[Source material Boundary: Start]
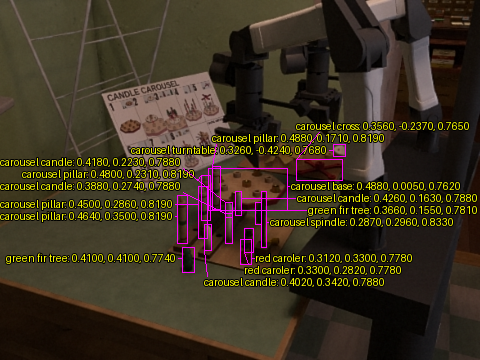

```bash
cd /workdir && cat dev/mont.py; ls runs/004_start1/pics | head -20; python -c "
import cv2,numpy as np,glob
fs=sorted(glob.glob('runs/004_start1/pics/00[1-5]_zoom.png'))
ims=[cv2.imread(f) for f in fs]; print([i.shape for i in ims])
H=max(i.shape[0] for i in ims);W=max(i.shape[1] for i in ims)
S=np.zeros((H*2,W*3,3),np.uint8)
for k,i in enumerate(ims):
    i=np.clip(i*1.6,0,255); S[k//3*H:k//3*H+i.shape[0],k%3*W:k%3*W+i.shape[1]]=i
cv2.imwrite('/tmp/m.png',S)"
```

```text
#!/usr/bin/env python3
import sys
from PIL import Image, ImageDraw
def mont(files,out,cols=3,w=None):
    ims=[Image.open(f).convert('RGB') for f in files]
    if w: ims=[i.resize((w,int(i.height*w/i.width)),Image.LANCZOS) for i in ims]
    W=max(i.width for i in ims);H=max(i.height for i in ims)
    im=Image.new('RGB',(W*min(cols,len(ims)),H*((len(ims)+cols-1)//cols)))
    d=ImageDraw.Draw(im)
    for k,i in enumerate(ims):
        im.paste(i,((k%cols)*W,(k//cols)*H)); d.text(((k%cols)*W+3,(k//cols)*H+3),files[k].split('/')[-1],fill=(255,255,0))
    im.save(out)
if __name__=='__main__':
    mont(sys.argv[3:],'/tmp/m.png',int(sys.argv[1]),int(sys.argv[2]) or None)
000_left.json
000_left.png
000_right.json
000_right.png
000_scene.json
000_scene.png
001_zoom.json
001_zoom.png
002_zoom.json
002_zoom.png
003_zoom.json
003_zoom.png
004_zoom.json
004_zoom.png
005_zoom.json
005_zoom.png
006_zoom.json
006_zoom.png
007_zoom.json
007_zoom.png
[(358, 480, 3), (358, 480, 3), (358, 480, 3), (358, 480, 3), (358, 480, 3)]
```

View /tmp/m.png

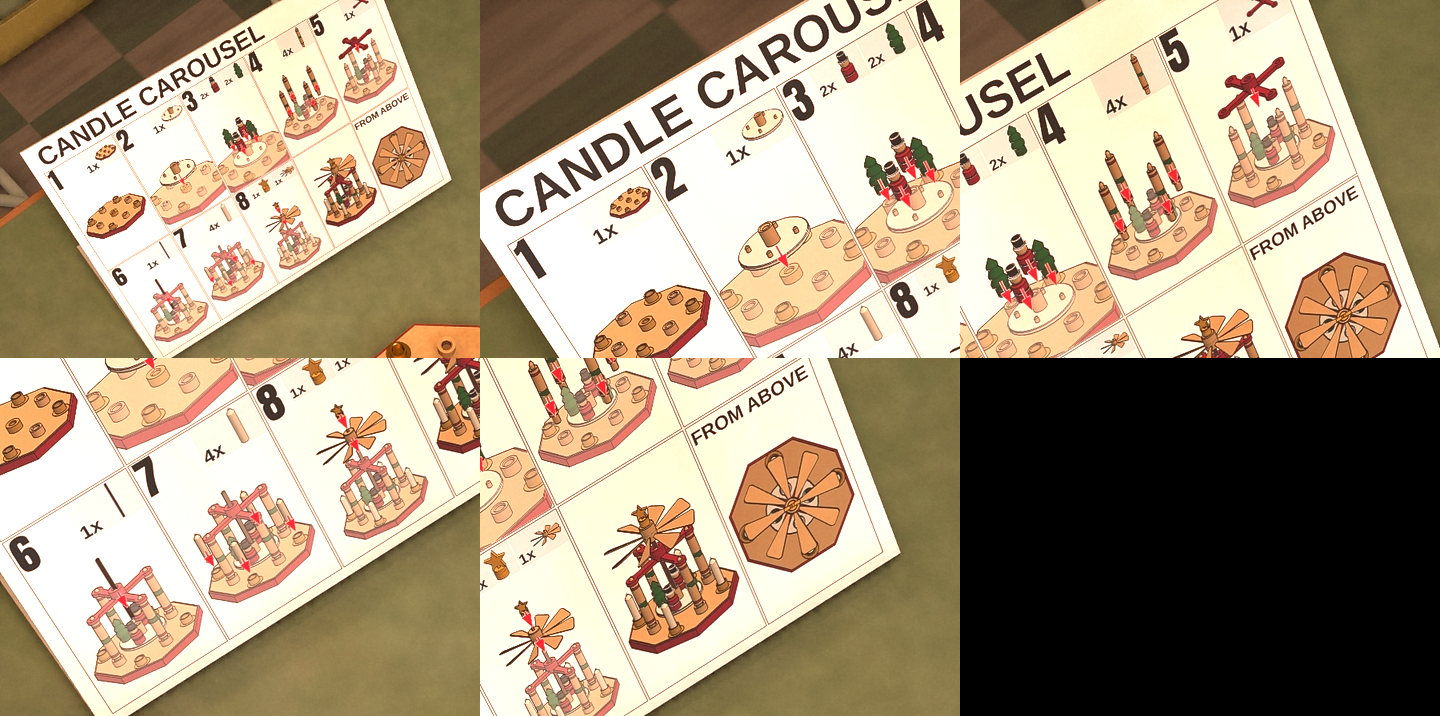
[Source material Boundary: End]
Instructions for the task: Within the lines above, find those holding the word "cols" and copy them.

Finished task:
def mont(files,out,cols=3,w=None):
    im=Image.new('RGB',(W*min(cols,len(ims)),H*((len(ims)+cols-1)//cols)))
        im.paste(i,((k%cols)*W,(k//cols)*H)); d.text(((k%cols)*W+3,(k//cols)*H+3),files[k].split('/')[-1],fill=(255,255,0))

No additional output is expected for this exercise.